Poultry: Working hygienically remains a focus...

Working hygienically remains a focus of attention

On average, compliance with animal welfare rules is 90%.
On average, compliance with animal welfare rules is 90%.

THE NETHERLANDS, Utrecht. Large poultry slaughterhouses generally comply well with animal welfare and food safety rules. However, there is still room for improvement, especially in the area of hygienic working. This is shown by the compliance monitor for poultry slaughterhouses for the first half of 2018 of the Dutch Food and Consumer Product Safety Authority (NVWA), which shows how the companies comply with the rules for each slaughterhouse.

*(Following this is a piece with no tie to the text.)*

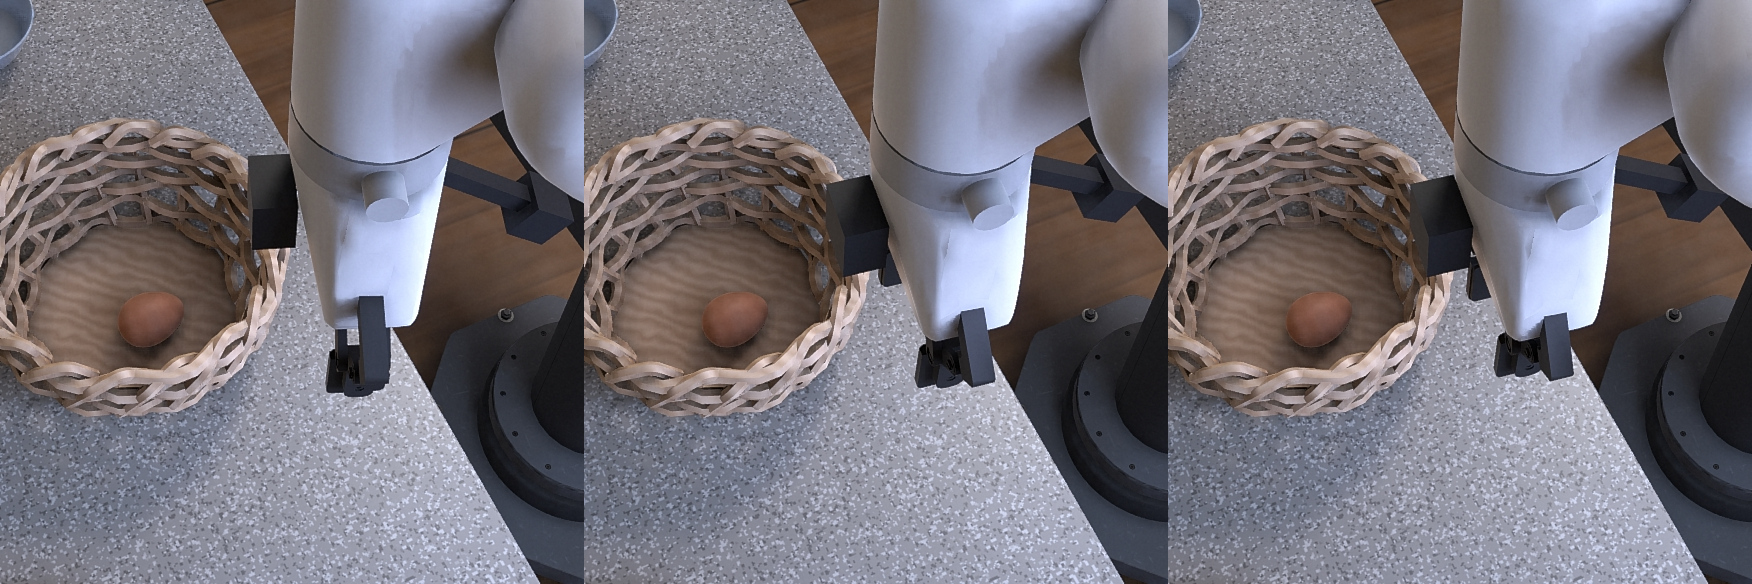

In large poultry slaughterhouses, veterinarians of the NVWA continuously monitor the situation. The veterinarians supervise compliance with the rules for food safety and animal welfare and act immediately in the event of violations.

In addition, the NVWA veterinarians regularly carry out random checks to monitor whether the company is complying with the rules properly. The results of these samples are published in the compliance monitor.

The most important indicator for hygienic slaughter is the level of visible contamination on the final product. Compliance is 93% stable. Nevertheless, improvements in the production process are still desirable. It is important that rooms, machines and materials in slaughterhouses are cleaned thoroughly every day. The figures from the compliance monitor show that poultry slaughterhouses do not always succeed in this. Floors and walls are sometimes not cleaned properly and machines and conveyor belts are not always clean either. There is also room for improvement in terms of personal hygiene and the prevention of cross-contamination and condensation.

On average, compliance with animal welfare rules is 90%. Compliance with animal welfare rules for cutting and bleeding has been at a high level since 2015. Compliance has clearly increased during stunning, waiting and movement. Compliance with the rules is lower when animals are fed. This is mainly because a number of farms do not carry out the compulsory welfare check upon arrival of the animals properly.